Мир — серебряное чудо
В свете северной луны.
Кто в разведке этой старший?
Кто ползет через снега,
Силой меряется, вставши
Перед крепостью врага?
Никаких известий нету.
Вьюга зализала след.
Время близится к рассвету,
Меркнет мертвый свет ракет.
Край передний виден плохо.
Различить во мгле могу
Лишь кусты чертополоха
Черной жестью на снегу.
Только у луны в орбите,
В смутном небе января
Мерно ходит истребитель,
На себя огонь беря.
С финской линии зенитки
К «чайке», словно для игры,
Тянут золотые нитки,
Мечут красные шары.
Что за «чайка»? Что за летчик
В небе ходит без конца?
Вьется, вьется, словно хочет
На земле прикрыть птенца?
Вот и утренние пули
Серый воздух рвут, как шелк.
Все разведчики вернулись,
Только старший не пришел.
Глава двадцать первая
ВОЗВРАЩЕНИЕ АКИШИНА
Кто ездил хоть раз в транссибирском экспрессе,
Огромность страны ощущает особо,
И мир для него уже вовсе не тесен —
Он как бы коснулся вселенной для пробы.
Тайга Забайкалья, сибирские степи
И Волга — широкая, словно сказанье.
Но самый священный почувствуешь трепет,
Когда ты восторженными глазами
Увидишь мелькание дачных поселков,
Сосновые просеки Зеленоградской.
Уже опускается верхняя полка.
А вот и Лосинка. Москва моя, здравствуй!
Леса Подмосковья летели навстречу
То белым, то черным, как перья сороки.
Приклеился носом к окну человечек,
Построивший крепость на Дальнем Востоке.
В тюленьей тужурке, в пимах и калошах,
В цигейковой шапке (до пояса уши), —
То был мой товарищ, напарник Алеша,
Стоял он и сердце дорожное слушал
И мысленно транспорт ругал и погоду:
Поспеть не пришлось ему к Новому году.
Взвалив на плечо чемодан свой фанерный,
Он вышел на «Киевской». «Странное дело,
Я линией новой ошибся, наверно,
Попал не туда», — он подумал несмело.
Мой друг не ошибся районом.

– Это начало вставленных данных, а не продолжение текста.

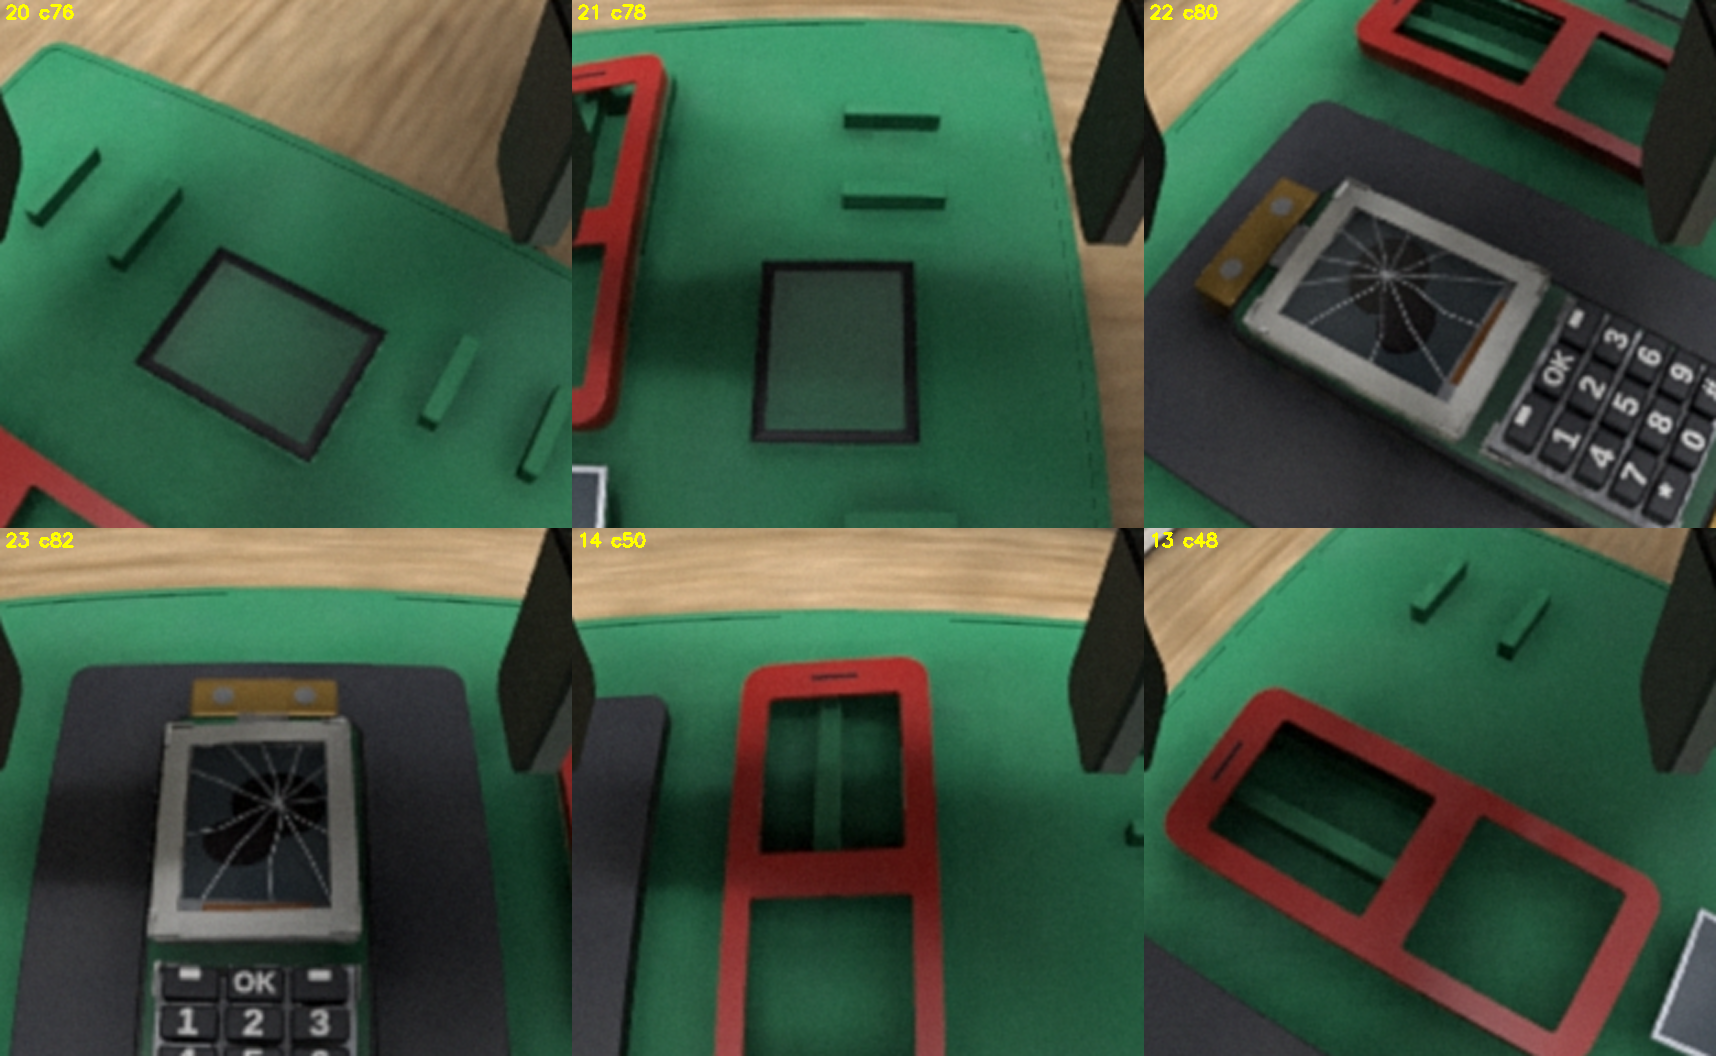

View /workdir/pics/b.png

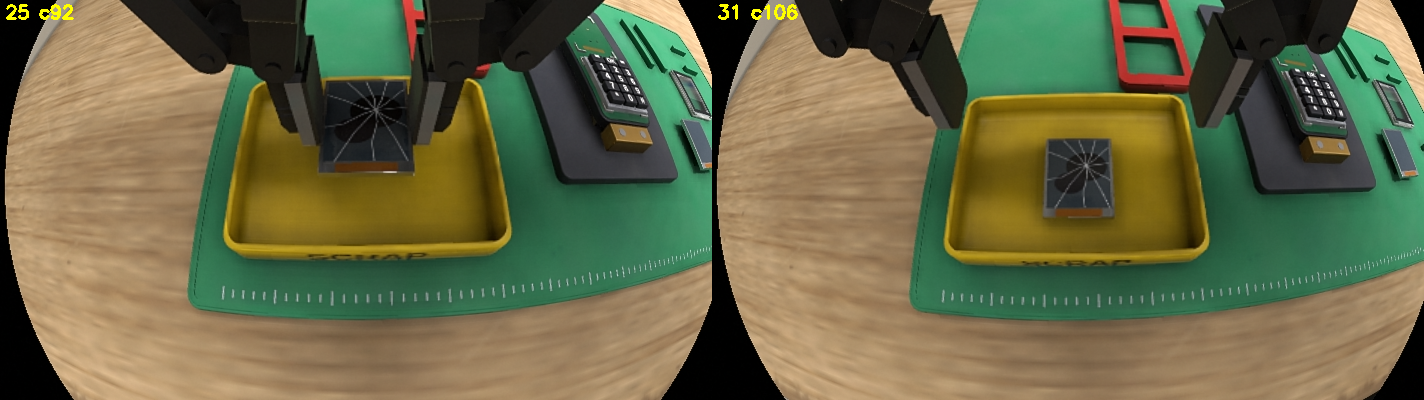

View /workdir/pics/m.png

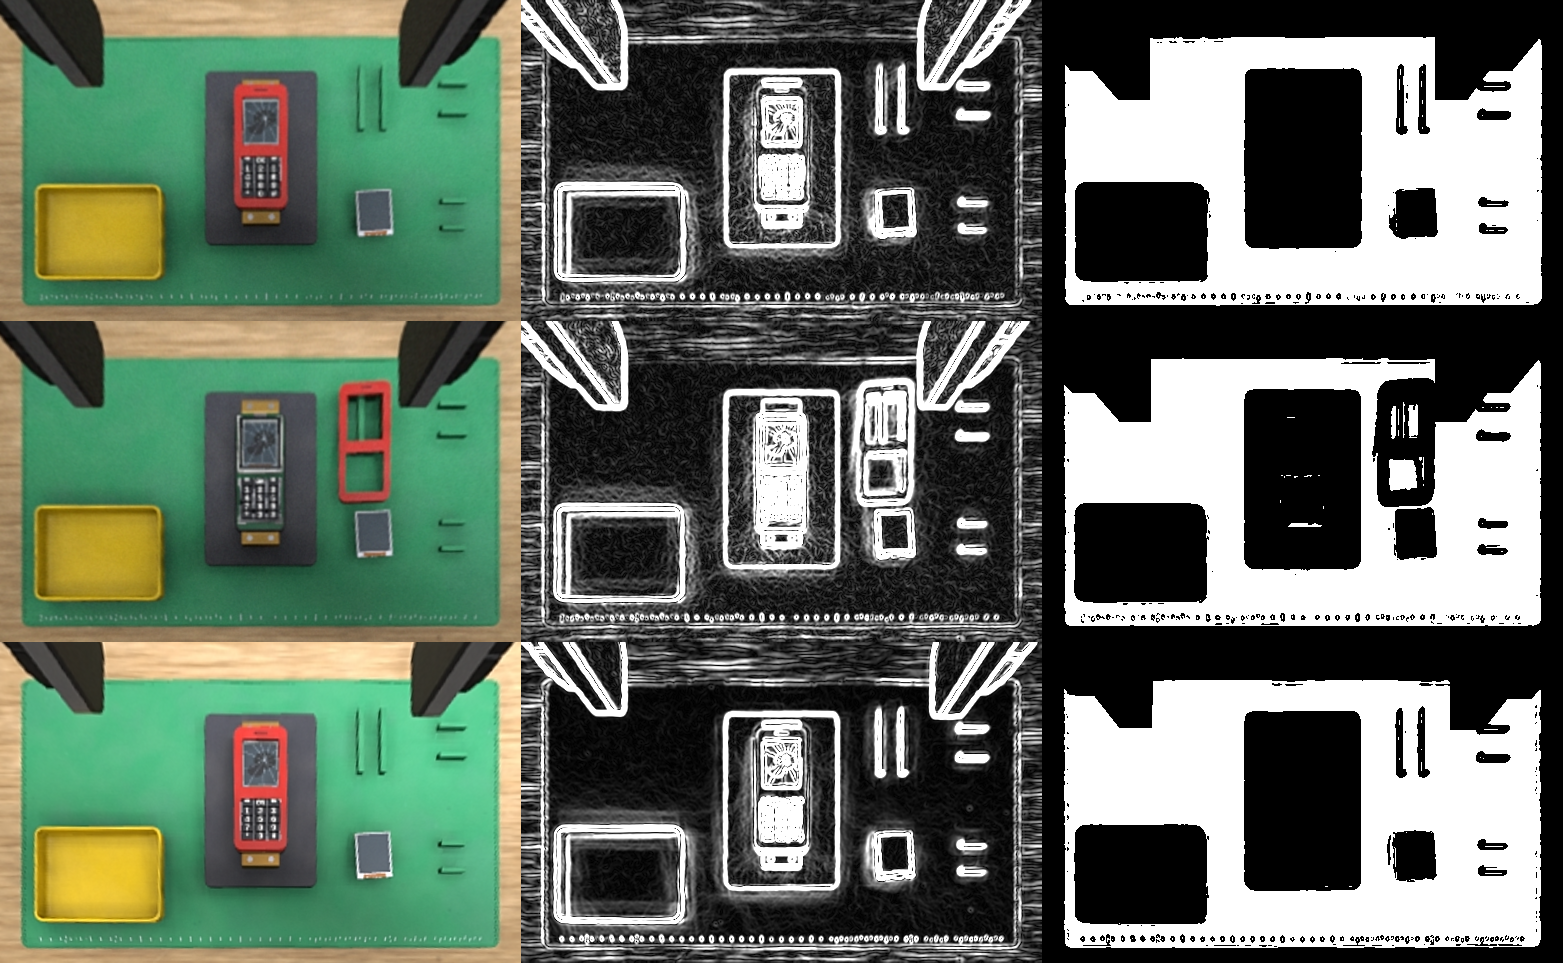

Однако
Не мог он найти на Можайке барака:
Дома, возведенные до небосвода,
Шеренгой — то красный, то желтый, то серый.
И только с химического завода
Опять дуновение с привкусом серы.
Но это ведь, может быть, горечь иная…
Не знаю, не знаю.
Повез его к центру троллейбус усатый.
В знакомом дворе незнакомые дети
Сказали, что шахта была здесь когда-то,
Давненько снялись метростроевцы эти.
В своем невеселом московском маршруте
Не мог он найти ни следа, ни ответа
И вспомнил о Горьковском литинституте, —
Уж там-то, наверно, разыщут поэта.
В двухсветном, подпертом колоннами зале
Студенты — совсем молодые ребята —
Алеше о друге его рассказали:
Да, верно, он здесь обучался когда-то,
А нынче на финском, в газете армейской,
С Диковским, Сурковым и Левиным вместе.
Не став переспрашивать этих фамилий,
Акишин ушел. Мы его не спросили,
Зачем он не едет к Кайтановым сразу, —
Ведь там учредили мы главную базу.
Но вот он шагает по лестнице робко,
Обратно бы бросился напропалую!
Но поздно — нажата звонковая кнопка,
И Леля приезжего в щеку целует.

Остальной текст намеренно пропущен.